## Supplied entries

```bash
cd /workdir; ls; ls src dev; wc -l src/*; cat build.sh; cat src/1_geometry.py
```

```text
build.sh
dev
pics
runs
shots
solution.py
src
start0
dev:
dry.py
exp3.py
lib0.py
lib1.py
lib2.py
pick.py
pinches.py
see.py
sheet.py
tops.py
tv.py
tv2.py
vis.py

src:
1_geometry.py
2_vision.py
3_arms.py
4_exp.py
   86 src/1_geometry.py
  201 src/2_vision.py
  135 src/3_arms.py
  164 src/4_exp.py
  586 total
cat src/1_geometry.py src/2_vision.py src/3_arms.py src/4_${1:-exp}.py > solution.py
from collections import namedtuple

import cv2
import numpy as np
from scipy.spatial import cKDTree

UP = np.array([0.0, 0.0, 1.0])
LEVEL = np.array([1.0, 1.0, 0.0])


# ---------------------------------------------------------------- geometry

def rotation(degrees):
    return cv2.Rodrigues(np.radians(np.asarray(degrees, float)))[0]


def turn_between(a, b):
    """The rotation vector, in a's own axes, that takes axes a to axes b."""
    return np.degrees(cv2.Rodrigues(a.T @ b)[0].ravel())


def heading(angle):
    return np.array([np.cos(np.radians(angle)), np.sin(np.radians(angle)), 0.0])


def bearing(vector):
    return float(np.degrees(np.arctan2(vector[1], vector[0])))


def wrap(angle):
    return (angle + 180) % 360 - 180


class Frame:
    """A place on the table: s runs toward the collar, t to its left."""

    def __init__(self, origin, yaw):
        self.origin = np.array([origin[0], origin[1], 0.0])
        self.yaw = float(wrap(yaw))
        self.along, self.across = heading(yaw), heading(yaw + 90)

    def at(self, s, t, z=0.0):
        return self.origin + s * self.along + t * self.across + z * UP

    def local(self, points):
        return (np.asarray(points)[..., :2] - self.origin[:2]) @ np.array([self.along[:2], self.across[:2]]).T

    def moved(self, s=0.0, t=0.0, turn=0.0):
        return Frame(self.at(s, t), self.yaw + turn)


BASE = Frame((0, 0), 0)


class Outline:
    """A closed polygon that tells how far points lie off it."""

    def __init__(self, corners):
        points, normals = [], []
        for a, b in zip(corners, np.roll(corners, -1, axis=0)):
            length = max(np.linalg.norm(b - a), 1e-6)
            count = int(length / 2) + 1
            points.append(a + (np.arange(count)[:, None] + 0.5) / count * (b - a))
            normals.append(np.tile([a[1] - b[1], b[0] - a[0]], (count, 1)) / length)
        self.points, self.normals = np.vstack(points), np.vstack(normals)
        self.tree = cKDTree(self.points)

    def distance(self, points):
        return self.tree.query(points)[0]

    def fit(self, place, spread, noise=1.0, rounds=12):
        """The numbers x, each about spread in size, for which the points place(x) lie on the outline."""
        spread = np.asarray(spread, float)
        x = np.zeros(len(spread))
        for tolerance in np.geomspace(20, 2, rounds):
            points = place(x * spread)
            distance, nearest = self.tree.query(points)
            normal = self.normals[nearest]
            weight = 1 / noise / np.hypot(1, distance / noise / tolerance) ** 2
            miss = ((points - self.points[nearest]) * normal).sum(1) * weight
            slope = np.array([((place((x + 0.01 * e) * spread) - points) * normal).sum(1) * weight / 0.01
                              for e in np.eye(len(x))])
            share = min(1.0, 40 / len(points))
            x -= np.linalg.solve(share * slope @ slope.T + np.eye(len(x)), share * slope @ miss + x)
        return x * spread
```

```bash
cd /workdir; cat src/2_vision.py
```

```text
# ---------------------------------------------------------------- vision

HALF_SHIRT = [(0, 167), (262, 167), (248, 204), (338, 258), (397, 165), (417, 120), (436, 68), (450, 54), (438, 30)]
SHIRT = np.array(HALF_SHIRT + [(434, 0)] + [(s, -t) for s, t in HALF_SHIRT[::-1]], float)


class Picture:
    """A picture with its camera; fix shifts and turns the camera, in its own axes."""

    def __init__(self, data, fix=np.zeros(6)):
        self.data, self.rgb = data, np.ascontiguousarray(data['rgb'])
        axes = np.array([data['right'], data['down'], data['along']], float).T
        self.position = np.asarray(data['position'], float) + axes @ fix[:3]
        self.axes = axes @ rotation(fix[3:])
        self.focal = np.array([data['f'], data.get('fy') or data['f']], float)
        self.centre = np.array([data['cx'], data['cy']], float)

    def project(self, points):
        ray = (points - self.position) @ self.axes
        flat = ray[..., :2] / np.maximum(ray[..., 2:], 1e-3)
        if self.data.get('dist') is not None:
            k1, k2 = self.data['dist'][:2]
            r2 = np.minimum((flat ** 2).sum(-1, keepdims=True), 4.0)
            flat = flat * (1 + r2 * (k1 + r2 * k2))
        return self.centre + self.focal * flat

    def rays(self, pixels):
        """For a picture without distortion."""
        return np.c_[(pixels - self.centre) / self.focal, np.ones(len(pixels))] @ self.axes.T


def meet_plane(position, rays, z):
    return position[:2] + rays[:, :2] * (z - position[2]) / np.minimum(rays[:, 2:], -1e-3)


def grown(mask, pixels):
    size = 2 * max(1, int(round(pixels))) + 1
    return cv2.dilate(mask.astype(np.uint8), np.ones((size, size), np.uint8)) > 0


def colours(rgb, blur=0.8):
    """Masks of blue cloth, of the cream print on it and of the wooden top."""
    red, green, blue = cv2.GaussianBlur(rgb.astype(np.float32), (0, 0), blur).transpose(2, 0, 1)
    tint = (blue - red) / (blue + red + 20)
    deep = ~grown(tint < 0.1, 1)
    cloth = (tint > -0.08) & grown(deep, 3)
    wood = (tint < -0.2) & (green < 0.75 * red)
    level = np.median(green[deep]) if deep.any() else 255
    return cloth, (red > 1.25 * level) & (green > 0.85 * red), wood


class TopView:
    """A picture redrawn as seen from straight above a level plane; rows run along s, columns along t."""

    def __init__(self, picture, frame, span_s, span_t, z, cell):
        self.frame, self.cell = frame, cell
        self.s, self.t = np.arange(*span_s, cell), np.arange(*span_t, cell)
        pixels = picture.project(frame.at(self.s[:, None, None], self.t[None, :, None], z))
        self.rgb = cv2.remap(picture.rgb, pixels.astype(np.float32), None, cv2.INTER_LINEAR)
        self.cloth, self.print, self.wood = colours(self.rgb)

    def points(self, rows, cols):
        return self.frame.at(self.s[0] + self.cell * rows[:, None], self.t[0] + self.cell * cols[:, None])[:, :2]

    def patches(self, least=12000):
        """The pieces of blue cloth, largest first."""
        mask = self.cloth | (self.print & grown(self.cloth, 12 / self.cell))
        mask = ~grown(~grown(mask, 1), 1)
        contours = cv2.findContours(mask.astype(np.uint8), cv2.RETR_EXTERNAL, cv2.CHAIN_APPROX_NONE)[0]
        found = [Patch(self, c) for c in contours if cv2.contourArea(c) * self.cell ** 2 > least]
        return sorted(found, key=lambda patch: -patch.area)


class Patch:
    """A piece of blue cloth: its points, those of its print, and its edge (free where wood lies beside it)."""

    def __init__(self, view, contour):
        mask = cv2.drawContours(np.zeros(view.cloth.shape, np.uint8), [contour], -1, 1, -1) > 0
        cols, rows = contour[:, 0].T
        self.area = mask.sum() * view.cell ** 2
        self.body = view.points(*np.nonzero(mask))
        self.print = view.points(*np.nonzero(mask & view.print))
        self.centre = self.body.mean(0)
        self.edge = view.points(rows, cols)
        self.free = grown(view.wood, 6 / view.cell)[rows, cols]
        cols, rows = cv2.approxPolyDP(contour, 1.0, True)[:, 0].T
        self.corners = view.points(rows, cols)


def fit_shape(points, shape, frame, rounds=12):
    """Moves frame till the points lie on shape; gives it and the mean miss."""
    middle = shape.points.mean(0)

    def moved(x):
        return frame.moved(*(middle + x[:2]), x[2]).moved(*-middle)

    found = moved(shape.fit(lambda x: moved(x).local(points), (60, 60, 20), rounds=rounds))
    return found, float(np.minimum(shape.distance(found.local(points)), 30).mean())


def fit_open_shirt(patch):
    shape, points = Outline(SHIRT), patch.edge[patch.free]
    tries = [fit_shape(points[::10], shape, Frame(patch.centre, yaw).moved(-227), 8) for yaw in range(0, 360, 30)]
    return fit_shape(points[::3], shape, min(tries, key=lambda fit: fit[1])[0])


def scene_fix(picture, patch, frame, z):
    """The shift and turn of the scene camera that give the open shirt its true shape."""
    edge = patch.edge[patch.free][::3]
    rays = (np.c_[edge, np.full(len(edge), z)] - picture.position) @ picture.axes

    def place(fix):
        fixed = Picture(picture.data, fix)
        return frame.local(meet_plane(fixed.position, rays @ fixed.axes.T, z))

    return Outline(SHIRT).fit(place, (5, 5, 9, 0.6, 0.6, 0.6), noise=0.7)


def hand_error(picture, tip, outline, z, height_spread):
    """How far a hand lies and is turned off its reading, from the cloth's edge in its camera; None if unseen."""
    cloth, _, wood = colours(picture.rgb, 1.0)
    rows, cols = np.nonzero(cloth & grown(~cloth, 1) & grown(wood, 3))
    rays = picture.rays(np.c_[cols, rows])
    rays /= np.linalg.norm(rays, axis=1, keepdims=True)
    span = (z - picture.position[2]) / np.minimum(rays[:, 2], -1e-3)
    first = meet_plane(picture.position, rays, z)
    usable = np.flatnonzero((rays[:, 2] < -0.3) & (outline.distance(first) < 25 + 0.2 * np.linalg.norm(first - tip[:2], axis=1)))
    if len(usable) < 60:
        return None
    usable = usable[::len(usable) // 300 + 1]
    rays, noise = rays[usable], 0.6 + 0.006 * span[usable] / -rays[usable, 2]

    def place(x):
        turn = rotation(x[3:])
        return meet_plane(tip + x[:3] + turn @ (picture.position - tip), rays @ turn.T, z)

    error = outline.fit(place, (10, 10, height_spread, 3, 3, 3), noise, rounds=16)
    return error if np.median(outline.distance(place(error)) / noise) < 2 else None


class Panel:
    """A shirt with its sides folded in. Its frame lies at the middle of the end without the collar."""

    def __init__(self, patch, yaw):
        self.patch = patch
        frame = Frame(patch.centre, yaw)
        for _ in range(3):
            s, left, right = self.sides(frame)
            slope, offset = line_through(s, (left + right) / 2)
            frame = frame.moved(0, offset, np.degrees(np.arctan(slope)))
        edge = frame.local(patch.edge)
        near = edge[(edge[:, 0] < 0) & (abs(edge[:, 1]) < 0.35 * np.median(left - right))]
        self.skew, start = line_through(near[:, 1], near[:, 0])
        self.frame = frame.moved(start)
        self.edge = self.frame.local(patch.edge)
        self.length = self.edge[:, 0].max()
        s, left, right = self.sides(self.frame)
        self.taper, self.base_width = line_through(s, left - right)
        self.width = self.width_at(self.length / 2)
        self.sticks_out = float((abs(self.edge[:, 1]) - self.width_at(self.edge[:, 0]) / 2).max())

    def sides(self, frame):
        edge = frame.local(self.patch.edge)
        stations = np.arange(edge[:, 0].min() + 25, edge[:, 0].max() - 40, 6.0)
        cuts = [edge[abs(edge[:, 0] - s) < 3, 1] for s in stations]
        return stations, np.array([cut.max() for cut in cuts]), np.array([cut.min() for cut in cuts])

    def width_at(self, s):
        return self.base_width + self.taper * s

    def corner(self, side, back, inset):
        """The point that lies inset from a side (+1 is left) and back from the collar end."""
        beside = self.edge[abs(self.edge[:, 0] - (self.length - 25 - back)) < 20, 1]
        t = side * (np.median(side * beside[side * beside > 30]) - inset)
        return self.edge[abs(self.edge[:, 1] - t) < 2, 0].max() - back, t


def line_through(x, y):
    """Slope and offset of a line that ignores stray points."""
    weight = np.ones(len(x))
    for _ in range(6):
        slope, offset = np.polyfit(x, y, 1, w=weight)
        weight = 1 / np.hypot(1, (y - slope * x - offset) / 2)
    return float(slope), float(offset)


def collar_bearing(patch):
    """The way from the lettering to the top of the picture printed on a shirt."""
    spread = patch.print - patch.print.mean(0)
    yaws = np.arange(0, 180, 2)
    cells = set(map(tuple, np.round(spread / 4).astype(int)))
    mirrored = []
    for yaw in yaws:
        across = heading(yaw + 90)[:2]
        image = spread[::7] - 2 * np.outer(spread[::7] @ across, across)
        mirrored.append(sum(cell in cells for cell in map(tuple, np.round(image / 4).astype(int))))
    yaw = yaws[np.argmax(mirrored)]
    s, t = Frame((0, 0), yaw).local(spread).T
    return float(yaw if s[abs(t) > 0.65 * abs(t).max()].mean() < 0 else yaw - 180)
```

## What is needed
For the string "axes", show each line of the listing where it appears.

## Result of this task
    """The rotation vector, in a's own axes, that takes axes a to axes b."""
    """A picture with its camera; fix shifts and turns the camera, in its own axes."""
        axes = np.array([data['right'], data['down'], data['along']], float).T
        self.position = np.asarray(data['position'], float) + axes @ fix[:3]
        self.axes = axes @ rotation(fix[3:])
        ray = (points - self.position) @ self.axes
        return np.c_[(pixels - self.centre) / self.focal, np.ones(len(pixels))] @ self.axes.T
    rays = (np.c_[edge, np.full(len(edge), z)] - picture.position) @ picture.axes
        return frame.local(meet_plane(fixed.position, rays @ fixed.axes.T, z))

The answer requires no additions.